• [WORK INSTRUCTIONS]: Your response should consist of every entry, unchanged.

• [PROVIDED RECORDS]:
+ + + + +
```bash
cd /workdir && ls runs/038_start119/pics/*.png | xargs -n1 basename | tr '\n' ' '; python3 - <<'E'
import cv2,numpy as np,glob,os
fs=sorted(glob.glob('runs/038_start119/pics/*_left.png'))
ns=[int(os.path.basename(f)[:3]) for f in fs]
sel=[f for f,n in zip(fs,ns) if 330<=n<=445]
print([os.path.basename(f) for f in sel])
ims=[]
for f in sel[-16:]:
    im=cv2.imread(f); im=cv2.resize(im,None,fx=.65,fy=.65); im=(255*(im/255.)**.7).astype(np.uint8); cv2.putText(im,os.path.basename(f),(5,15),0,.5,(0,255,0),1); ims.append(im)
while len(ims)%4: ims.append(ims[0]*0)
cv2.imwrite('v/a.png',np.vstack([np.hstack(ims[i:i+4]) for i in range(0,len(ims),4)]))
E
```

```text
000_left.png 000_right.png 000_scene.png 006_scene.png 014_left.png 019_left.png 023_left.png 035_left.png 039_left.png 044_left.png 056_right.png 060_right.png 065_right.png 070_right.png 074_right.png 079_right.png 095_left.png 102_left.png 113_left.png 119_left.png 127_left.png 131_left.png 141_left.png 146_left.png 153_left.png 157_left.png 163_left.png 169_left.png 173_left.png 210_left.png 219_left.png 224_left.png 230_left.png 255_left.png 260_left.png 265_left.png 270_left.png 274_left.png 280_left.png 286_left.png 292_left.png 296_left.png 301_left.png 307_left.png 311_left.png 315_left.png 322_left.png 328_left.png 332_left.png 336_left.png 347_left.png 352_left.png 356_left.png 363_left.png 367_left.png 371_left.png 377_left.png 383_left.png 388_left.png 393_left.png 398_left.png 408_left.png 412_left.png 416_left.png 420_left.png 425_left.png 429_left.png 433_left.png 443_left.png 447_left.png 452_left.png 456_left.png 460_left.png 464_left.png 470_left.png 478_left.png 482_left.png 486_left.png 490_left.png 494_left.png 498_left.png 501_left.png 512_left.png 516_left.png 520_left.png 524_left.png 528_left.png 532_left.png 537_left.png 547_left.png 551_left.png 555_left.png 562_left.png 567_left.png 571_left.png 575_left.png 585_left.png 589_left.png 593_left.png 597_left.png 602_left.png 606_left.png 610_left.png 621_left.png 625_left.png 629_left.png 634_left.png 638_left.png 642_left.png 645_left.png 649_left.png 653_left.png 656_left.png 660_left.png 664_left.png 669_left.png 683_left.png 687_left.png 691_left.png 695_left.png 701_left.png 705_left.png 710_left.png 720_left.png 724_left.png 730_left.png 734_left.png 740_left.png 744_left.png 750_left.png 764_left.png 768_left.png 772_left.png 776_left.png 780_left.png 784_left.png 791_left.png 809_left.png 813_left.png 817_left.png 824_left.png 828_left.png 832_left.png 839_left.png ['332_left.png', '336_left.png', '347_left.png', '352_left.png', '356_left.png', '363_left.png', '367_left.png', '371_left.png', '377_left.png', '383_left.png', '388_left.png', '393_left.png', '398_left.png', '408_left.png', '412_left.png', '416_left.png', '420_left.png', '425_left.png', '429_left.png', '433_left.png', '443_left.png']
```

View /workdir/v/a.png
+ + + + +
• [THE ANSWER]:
```bash
cd /workdir && ls runs/038_start119/pics/*.png | xargs -n1 basename | tr '\n' ' '; python3 - <<'E'
import cv2,numpy as np,glob,os
fs=sorted(glob.glob('runs/038_start119/pics/*_left.png'))
ns=[int(os.path.basename(f)[:3]) for f in fs]
sel=[f for f,n in zip(fs,ns) if 330<=n<=445]
print([os.path.basename(f) for f in sel])
ims=[]
for f in sel[-16:]:
    im=cv2.imread(f); im=cv2.resize(im,None,fx=.65,fy=.65); im=(255*(im/255.)**.7).astype(np.uint8); cv2.putText(im,os.path.basename(f),(5,15),0,.5,(0,255,0),1); ims.append(im)
while len(ims)%4: ims.append(ims[0]*0)
cv2.imwrite('v/a.png',np.vstack([np.hstack(ims[i:i+4]) for i in range(0,len(ims),4)]))
E
```

```text
000_left.png 000_right.png 000_scene.png 006_scene.png 014_left.png 019_left.png 023_left.png 035_left.png 039_left.png 044_left.png 056_right.png 060_right.png 065_right.png 070_right.png 074_right.png 079_right.png 095_left.png 102_left.png 113_left.png 119_left.png 127_left.png 131_left.png 141_left.png 146_left.png 153_left.png 157_left.png 163_left.png 169_left.png 173_left.png 210_left.png 219_left.png 224_left.png 230_left.png 255_left.png 260_left.png 265_left.png 270_left.png 274_left.png 280_left.png 286_left.png 292_left.png 296_left.png 301_left.png 307_left.png 311_left.png 315_left.png 322_left.png 328_left.png 332_left.png 336_left.png 347_left.png 352_left.png 356_left.png 363_left.png 367_left.png 371_left.png 377_left.png 383_left.png 388_left.png 393_left.png 398_left.png 408_left.png 412_left.png 416_left.png 420_left.png 425_left.png 429_left.png 433_left.png 443_left.png 447_left.png 452_left.png 456_left.png 460_left.png 464_left.png 470_left.png 478_left.png 482_left.png 486_left.png 490_left.png 494_left.png 498_left.png 501_left.png 512_left.png 516_left.png 520_left.png 524_left.png 528_left.png 532_left.png 537_left.png 547_left.png 551_left.png 555_left.png 562_left.png 567_left.png 571_left.png 575_left.png 585_left.png 589_left.png 593_left.png 597_left.png 602_left.png 606_left.png 610_left.png 621_left.png 625_left.png 629_left.png 634_left.png 638_left.png 642_left.png 645_left.png 649_left.png 653_left.png 656_left.png 660_left.png 664_left.png 669_left.png 683_left.png 687_left.png 691_left.png 695_left.png 701_left.png 705_left.png 710_left.png 720_left.png 724_left.png 730_left.png 734_left.png 740_left.png 744_left.png 750_left.png 764_left.png 768_left.png 772_left.png 776_left.png 780_left.png 784_left.png 791_left.png 809_left.png 813_left.png 817_left.png 824_left.png 828_left.png 832_left.png 839_left.png ['332_left.png', '336_left.png', '347_left.png', '352_left.png', '356_left.png', '363_left.png', '367_left.png', '371_left.png', '377_left.png', '383_left.png', '388_left.png', '393_left.png', '398_left.png', '408_left.png', '412_left.png', '416_left.png', '420_left.png', '425_left.png', '429_left.png', '433_left.png', '443_left.png']
```

View /workdir/v/a.png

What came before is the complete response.